Principle and Prudence in Western Political Thought by Lynch Christopher Marks Jonathan
Author:Lynch, Christopher,Marks, Jonathan
Language: eng
Format: epub
Publisher: State University of New York Press
Published: 2016-03-05T16:00:00+00:00
II. THE EPICUREAN, THE STOIC, AND THE PLATONIST
“The Epicurean,” with the subtitle “or, the man of elegance and pleasure,” begins with the claim that “it is the great mortification of the vanity of man, that his utmost art and industry can never equal the meanest of nature’s productions, either for beauty or value.” Even within the realm of poetry and art, the most beauty is found in “the force and happy influence of nature.” It is not through following rules of art that genius achieves works of divine harmony. In the conduct of life we find happiness not through the severe precepts of reason, imposed by philosophers who achieve only “artificial happiness,” but by the obedience to “the springs or principles which nature has implanted” in us (138–40). “Happiness implies ease, contentment, repose and pleasure, not watchfulness, care, fatigue.” With a nod to Lucretius, the speaker writes: “But see, propitious to my wishes, the divine, the amiable Pleasure, the supreme love of Gods and men, advances towards me” (141). “In my own passions and inclinations … I read the dictates of nature.” Wandering into a dark grove, the speaker encounters “the charming Caelia, the mistress of my wishes,” and more than hints at the delights of sexual pleasure. Yet experience shows that sensual pleasure unassisted by virtue leads to boredom and satiety. The greatest pleasures are those of “cheerful discourses,” not to be confused with “the formal reasoning of the schools.” Not Bacchus but “the sprightly muses” maintain a regime of peace, harmony, and concord. Lest thoughts of mortality cause some lessening of the pleasure, we should dwell in the present and think of death as mere extinction. “We shall be as if we had never been” and our fruitless anxieties “shall all be swallowed up and lost.” Those still seeking solace for human transience may find it in the idea that “if any governing mind preside, he must be pleased to see us fulfill the ends of our being, and enjoy that pleasure for which alone we are created” (145). Supported by a deity friendly to pleasure, this philosophy affords “an unbounded loose to love and jollity.”

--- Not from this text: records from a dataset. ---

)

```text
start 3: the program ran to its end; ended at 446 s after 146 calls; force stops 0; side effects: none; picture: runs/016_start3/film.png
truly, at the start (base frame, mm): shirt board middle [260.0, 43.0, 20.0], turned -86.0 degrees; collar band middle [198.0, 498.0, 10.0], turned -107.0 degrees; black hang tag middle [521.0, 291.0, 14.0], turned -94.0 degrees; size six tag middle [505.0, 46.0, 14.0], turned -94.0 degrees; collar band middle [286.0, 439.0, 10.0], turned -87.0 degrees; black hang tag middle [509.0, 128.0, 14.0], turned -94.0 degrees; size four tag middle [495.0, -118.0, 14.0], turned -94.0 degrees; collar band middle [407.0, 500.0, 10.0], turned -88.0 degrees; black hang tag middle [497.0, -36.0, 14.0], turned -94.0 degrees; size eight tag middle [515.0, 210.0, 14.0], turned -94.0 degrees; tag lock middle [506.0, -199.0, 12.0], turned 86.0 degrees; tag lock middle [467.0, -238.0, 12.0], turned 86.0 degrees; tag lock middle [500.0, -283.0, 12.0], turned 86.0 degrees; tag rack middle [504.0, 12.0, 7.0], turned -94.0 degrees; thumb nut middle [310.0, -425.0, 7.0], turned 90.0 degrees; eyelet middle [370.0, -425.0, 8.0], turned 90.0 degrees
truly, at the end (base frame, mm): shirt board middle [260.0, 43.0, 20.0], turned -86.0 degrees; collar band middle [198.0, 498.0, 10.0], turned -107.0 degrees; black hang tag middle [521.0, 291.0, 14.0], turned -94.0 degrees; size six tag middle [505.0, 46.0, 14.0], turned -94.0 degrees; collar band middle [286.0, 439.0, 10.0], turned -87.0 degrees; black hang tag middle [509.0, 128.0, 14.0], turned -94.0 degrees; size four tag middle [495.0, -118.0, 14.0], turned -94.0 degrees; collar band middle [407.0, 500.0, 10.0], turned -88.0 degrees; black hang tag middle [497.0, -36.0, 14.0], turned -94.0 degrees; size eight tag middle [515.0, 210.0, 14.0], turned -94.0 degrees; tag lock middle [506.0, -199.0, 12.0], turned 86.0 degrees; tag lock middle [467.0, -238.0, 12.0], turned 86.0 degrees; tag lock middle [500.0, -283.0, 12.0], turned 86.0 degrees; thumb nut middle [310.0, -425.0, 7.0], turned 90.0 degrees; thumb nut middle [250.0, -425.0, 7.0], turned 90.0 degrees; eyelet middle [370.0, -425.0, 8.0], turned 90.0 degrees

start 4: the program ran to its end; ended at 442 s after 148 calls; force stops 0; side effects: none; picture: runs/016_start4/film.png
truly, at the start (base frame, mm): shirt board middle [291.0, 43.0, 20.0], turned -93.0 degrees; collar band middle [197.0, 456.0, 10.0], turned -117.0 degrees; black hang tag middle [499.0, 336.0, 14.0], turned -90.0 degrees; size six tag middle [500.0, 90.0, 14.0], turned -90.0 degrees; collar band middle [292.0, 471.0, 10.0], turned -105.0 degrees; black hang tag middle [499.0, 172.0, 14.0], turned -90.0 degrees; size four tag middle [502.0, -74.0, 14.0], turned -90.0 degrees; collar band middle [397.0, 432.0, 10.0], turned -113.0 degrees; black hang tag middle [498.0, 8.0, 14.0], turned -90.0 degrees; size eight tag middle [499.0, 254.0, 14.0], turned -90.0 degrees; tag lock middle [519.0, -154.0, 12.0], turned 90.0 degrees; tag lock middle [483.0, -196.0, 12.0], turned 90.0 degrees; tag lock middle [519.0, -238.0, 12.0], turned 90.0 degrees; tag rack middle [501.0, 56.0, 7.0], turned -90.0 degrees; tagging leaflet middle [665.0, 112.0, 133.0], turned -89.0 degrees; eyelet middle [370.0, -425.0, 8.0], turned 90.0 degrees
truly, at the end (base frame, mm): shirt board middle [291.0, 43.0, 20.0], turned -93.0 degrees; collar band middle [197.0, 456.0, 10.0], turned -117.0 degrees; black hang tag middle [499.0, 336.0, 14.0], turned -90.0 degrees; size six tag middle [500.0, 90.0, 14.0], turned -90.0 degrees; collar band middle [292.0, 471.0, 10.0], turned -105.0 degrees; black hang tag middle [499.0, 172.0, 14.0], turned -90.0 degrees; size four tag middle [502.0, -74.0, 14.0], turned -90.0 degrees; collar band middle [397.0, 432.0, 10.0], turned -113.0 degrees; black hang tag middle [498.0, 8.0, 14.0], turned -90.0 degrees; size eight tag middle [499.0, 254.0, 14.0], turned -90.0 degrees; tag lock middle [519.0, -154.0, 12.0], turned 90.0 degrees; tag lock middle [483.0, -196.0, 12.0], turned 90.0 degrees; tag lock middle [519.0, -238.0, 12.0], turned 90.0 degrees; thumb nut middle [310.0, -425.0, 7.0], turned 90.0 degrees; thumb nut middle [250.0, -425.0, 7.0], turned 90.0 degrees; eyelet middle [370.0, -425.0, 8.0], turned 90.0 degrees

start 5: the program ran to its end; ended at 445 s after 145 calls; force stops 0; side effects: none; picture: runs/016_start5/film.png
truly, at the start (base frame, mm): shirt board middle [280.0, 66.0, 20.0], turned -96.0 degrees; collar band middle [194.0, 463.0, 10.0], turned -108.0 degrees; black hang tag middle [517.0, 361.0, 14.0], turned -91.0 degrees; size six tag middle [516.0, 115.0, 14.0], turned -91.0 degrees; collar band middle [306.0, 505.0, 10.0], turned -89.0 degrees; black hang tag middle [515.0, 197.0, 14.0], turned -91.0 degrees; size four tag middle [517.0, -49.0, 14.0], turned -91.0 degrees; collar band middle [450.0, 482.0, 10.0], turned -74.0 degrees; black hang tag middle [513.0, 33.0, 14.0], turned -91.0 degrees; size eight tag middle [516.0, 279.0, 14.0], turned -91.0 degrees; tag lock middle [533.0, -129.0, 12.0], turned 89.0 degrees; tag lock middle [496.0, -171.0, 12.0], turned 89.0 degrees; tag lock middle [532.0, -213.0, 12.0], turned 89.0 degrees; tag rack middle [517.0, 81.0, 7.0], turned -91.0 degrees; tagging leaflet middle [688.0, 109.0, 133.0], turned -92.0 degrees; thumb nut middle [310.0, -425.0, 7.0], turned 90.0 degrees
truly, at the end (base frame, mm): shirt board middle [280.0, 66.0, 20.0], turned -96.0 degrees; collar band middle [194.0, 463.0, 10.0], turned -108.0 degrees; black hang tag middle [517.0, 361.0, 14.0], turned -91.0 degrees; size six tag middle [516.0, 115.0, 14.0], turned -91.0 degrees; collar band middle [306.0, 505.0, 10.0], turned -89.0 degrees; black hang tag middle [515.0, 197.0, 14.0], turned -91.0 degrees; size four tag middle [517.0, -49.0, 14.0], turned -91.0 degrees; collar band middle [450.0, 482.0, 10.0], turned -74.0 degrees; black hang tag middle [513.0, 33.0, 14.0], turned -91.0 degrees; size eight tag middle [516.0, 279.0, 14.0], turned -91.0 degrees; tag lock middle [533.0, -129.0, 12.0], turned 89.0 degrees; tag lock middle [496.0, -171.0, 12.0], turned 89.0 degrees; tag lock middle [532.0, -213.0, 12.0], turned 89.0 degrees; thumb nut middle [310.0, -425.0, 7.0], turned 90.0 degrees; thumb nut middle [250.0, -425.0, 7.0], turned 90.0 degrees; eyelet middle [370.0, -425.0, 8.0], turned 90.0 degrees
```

“The Stoic,” with the subtitle “or, the man of action and virtue,” argues that the Epicurean gives little attention to the distinctive human situation. The “celestial spirit” of the human, which has an affinity with superior beings, cannot lie “lethargic or idle,” but nature urges it “by necessity to employ, on every emergence, the utmost art and industry” (146–47). Human needs are not supplied by nature, and man, being born “naked and indigent to the rude elements” can subsist only through his own care and vigilance. Nature furnishes only “rude and unfinished” materials which human industry refines. For the sake of the great end of all human industry, happiness, were societies, laws, arts, and sciences invented by the profound wisdom of legislators and patriots (148). The highest work of art is the man of virtue, the true philosopher, who governs his appetites, subdues his passions, and whose reason sets a just value on things.